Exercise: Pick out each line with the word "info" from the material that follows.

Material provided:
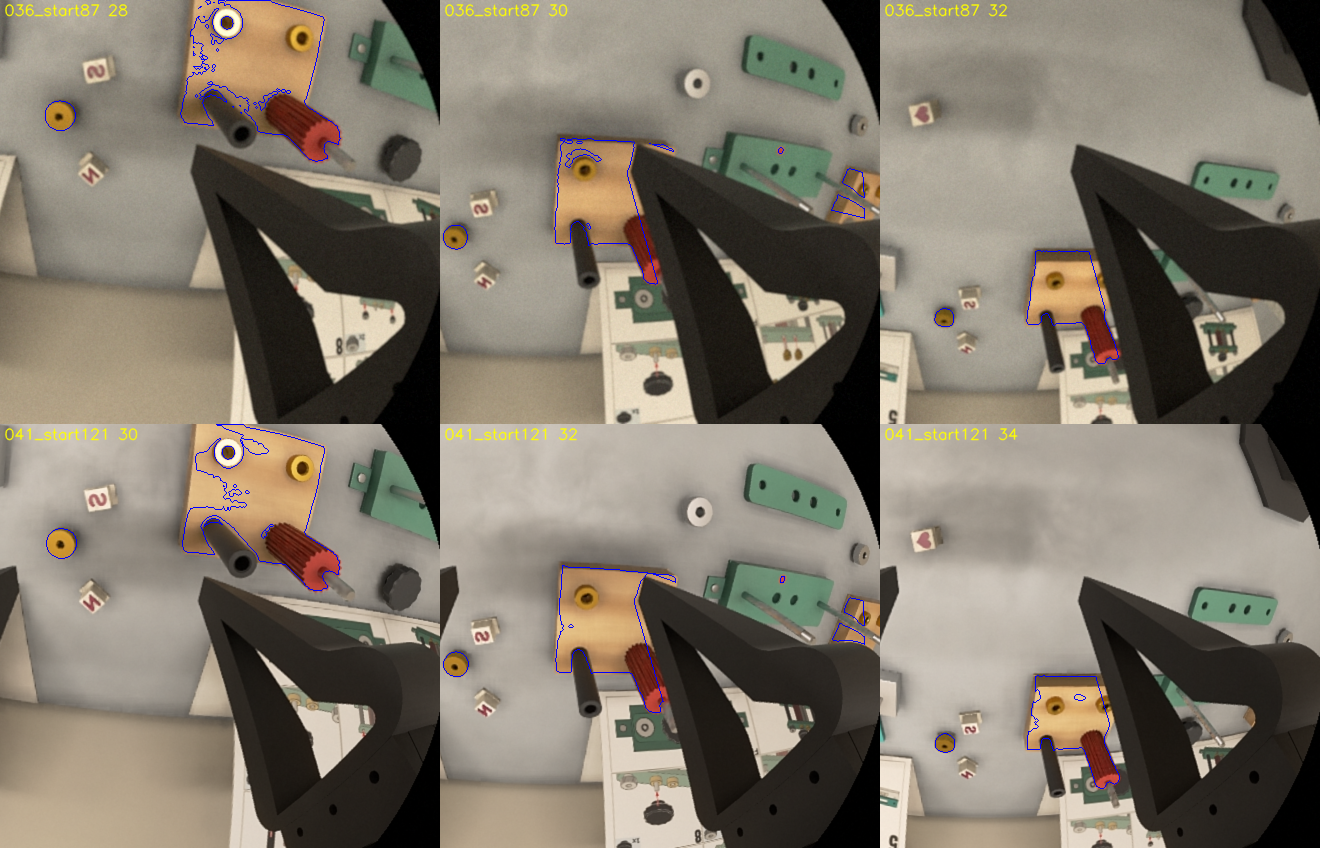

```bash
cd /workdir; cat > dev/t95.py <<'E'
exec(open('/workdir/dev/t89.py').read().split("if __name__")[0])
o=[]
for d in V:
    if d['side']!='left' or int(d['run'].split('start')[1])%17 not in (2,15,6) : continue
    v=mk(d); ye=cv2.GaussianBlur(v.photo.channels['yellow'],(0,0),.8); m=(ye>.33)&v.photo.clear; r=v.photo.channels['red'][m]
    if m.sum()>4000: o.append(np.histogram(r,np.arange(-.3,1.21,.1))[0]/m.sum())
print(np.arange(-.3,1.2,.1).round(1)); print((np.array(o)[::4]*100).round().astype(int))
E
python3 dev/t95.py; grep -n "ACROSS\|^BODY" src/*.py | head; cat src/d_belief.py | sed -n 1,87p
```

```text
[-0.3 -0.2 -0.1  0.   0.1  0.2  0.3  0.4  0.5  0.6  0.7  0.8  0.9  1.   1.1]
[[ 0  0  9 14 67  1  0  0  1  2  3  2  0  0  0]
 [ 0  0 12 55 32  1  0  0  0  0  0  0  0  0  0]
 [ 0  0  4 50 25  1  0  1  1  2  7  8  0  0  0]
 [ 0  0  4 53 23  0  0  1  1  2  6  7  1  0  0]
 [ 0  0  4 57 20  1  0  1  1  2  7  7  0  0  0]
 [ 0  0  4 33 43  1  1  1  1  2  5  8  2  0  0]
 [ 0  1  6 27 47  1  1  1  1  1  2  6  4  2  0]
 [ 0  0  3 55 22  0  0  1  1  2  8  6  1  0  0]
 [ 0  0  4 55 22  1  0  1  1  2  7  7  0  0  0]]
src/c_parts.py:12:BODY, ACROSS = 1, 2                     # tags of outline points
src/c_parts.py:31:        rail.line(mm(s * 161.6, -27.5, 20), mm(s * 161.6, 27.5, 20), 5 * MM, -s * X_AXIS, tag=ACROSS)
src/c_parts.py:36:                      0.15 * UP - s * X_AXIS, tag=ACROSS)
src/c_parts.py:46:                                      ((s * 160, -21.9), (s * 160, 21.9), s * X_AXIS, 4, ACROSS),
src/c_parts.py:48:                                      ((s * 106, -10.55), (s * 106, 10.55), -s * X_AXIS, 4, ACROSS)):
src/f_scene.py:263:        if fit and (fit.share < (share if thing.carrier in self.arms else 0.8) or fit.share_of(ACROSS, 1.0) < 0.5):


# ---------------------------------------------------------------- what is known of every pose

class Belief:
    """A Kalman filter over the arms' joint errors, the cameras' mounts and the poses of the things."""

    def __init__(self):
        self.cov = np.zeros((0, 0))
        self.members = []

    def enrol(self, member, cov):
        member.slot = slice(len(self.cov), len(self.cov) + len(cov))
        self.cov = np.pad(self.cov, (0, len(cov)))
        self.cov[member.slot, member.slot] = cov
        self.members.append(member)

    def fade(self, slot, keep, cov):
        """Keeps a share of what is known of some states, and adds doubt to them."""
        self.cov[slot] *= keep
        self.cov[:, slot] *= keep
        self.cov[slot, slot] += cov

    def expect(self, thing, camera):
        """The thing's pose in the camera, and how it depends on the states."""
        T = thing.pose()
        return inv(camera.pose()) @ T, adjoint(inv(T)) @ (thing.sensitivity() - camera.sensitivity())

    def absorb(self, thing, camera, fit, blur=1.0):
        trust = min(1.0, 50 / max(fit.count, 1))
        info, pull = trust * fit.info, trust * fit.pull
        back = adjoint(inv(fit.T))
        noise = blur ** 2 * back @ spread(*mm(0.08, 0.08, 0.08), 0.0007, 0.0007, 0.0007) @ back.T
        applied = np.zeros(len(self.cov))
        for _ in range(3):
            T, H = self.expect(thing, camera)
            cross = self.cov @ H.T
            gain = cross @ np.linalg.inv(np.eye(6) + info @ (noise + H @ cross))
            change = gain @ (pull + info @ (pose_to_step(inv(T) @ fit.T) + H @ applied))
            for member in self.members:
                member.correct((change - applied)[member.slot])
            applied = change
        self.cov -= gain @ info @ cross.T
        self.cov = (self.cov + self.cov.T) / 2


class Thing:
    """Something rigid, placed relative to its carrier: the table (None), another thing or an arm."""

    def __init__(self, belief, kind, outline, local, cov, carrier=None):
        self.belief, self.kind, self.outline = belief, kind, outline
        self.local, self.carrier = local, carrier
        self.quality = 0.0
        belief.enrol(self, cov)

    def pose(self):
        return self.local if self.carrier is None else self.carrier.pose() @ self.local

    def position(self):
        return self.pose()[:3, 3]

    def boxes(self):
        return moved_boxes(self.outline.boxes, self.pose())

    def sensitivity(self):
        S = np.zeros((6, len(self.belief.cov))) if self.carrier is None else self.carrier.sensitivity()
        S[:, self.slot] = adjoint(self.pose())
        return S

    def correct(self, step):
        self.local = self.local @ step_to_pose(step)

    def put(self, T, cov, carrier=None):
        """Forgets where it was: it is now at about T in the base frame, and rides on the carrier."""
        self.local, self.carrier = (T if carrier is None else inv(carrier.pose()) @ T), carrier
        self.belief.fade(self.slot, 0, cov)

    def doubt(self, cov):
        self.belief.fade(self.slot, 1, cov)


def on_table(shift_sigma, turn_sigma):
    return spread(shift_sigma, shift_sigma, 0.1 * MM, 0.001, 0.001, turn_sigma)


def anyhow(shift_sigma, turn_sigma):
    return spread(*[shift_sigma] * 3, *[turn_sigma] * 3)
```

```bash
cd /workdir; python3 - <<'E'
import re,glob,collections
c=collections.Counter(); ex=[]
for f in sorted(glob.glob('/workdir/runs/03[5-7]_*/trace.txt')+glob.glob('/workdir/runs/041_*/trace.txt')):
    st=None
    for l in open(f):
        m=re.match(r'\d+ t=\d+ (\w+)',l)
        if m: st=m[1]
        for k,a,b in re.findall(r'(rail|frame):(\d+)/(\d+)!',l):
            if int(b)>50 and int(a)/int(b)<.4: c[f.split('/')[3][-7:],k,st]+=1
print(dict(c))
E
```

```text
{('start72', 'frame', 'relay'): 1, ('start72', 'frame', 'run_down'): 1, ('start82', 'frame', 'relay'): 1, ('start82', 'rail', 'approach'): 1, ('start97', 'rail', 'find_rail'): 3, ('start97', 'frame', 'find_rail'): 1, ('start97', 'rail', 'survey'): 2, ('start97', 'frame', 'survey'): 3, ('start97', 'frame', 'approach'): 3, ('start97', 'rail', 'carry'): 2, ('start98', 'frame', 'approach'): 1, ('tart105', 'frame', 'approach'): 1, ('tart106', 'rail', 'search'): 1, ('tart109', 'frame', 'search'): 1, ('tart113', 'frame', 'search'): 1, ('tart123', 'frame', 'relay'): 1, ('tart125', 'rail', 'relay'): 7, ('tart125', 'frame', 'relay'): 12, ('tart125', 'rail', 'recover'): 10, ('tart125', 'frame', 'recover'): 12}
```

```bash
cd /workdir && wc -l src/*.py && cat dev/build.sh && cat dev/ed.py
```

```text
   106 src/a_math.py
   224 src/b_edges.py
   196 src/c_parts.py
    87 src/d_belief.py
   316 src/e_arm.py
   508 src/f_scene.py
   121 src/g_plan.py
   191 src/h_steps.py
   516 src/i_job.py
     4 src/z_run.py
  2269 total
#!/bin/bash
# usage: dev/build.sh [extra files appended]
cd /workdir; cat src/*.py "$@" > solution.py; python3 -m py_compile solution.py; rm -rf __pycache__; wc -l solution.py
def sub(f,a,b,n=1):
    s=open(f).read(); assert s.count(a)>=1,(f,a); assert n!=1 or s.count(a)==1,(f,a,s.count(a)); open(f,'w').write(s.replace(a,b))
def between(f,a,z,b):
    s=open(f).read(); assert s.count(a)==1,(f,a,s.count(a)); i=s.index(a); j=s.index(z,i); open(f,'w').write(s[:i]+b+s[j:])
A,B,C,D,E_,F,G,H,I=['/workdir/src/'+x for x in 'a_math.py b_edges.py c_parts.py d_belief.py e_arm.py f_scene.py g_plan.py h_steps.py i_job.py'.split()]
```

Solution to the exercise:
        info, pull = trust * fit.info, trust * fit.pull
            gain = cross @ np.linalg.inv(np.eye(6) + info @ (noise + H @ cross))
            change = gain @ (pull + info @ (pose_to_step(inv(T) @ fit.T) + H @ applied))
        self.cov -= gain @ info @ cross.T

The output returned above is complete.